'Fences' Star Viola Davis Will Submit for Best Supporting Actress, Not Best Actress, at the Oscars

Viola Davis in 'Fences' (Photo: Paramount Pictures)
Viola Davis in ‘Fences’ (Photo: Paramount Pictures)

Viola Davis has twice been nominated for an Academy Award — for supporting actress for 2009’s Doubt and for lead actress for 2012’s The Help. While she’s yet to bring home a gold statuette, she’ll likely again vie for Oscar glory early next year, courtesy of her upcoming December drama Fences, in which she stars opposite Denzel Washington in an adaptation of August Wilson’s Pulitzer Prize-winning 1987 play. Variety is reporting that Davis and the movie’s studio Paramount have decided to submit her performance in the Best Supporting Actress category — a decision that could impact an overcrowded Best Actress field.

The decision ends recent speculation about the award-season tack Davis would take with the movie version of Fences. She’d first played the role — the matriarch of a 1950s family in Pittsburgh — on stage opposite Washington in a 2010 production that earned them both Tony awards in the lead acting categories. The move could elicit a new wave of “category fraud!” cries from pundits — eventual Oscar winner Alicia Vikander was in a similar spot last year, when she submitted herself for the Best Supporting Actress category for her turn in The Danish Girl, even though she was on-screen as much as lead actor Eddie Redmayne. Davis’ choice does let her avoid a logjam in the Best Actress category, what with Natalie Portman (Jackie), Emma Stone (La La Land), Isabelle Huppert (Elle), Annette Bening (20th Century Women), Meryl Streep (Florence Foster Jenkins), Amy Adams (Arrival, Nocturnal Animals) and Sonia Braga (Aquarius) — among others — all possibly in contention.
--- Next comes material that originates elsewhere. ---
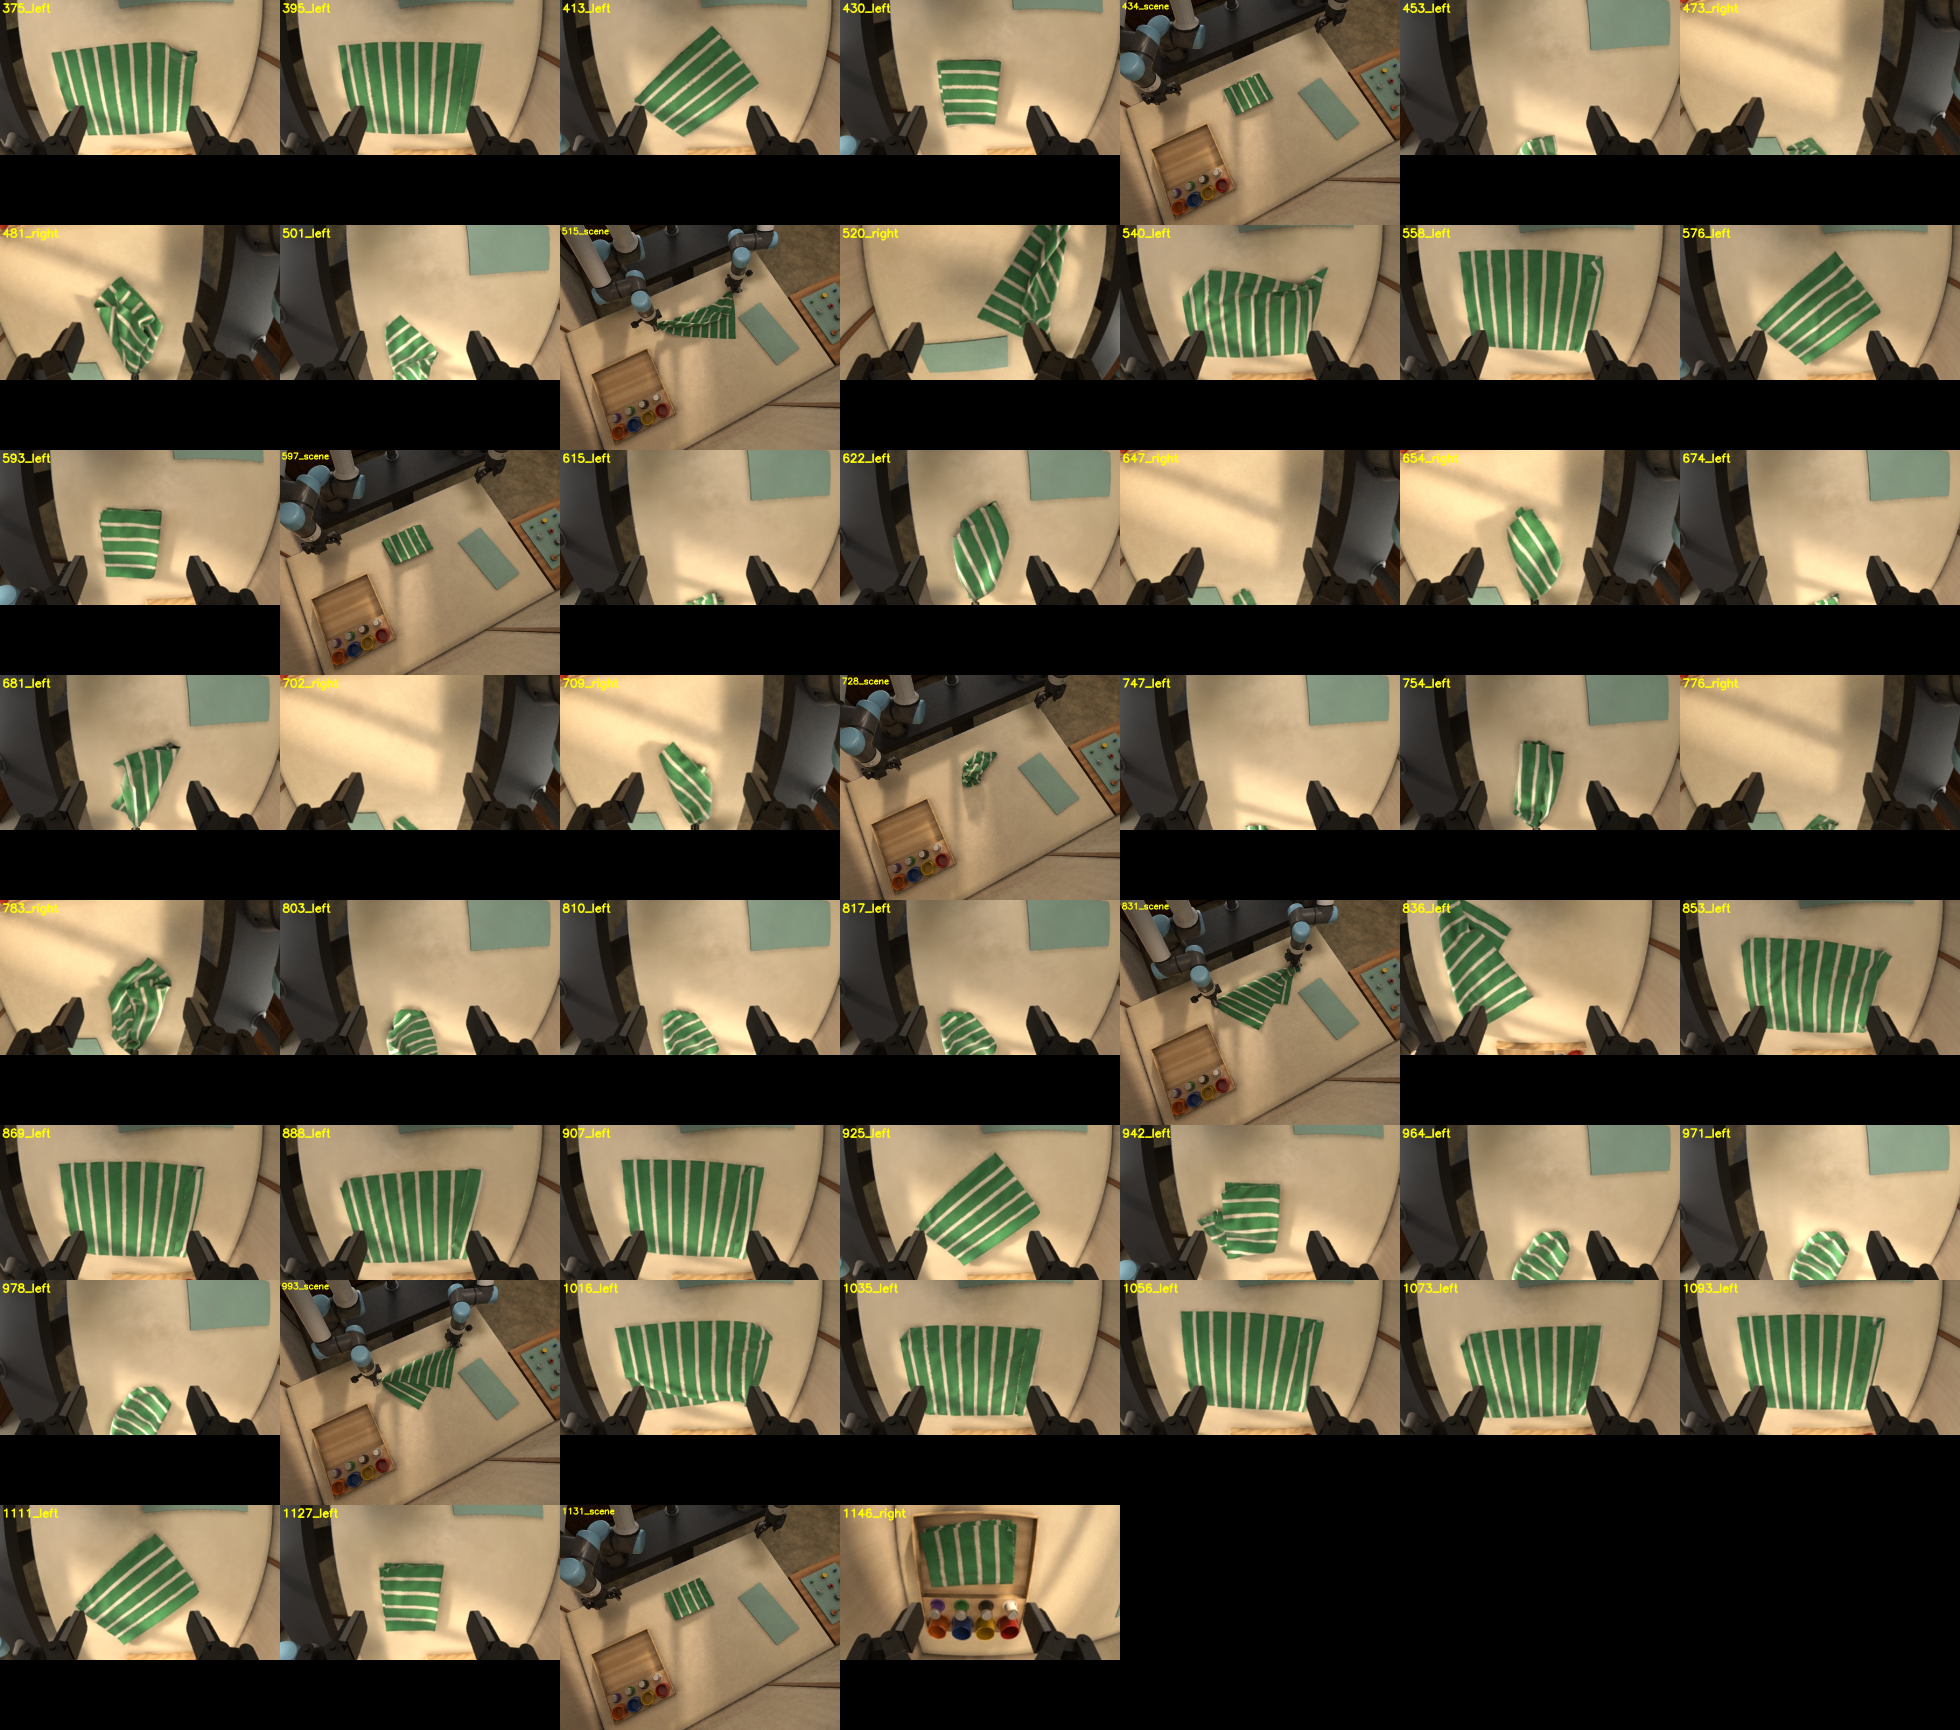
Of course, this means Davis would still have to cope with a sturdy group of potential competitors in the supporting class, including such contenders as Michelle Williams (Manchester by the Sea), Nicole Kidman (Lion), Kristen Stewart (Certain Women, Billy Lynn’s Long Halftime Walk), Lupita Nyong’o (Queen of Katwe), and Naomie Harris (Moonlight). Which is another way of saying — while Davis’ chances may be enhanced by this award-category approach, the larger takeaway from this news is that 2016 has been a good year for women in both leading and supporting roles.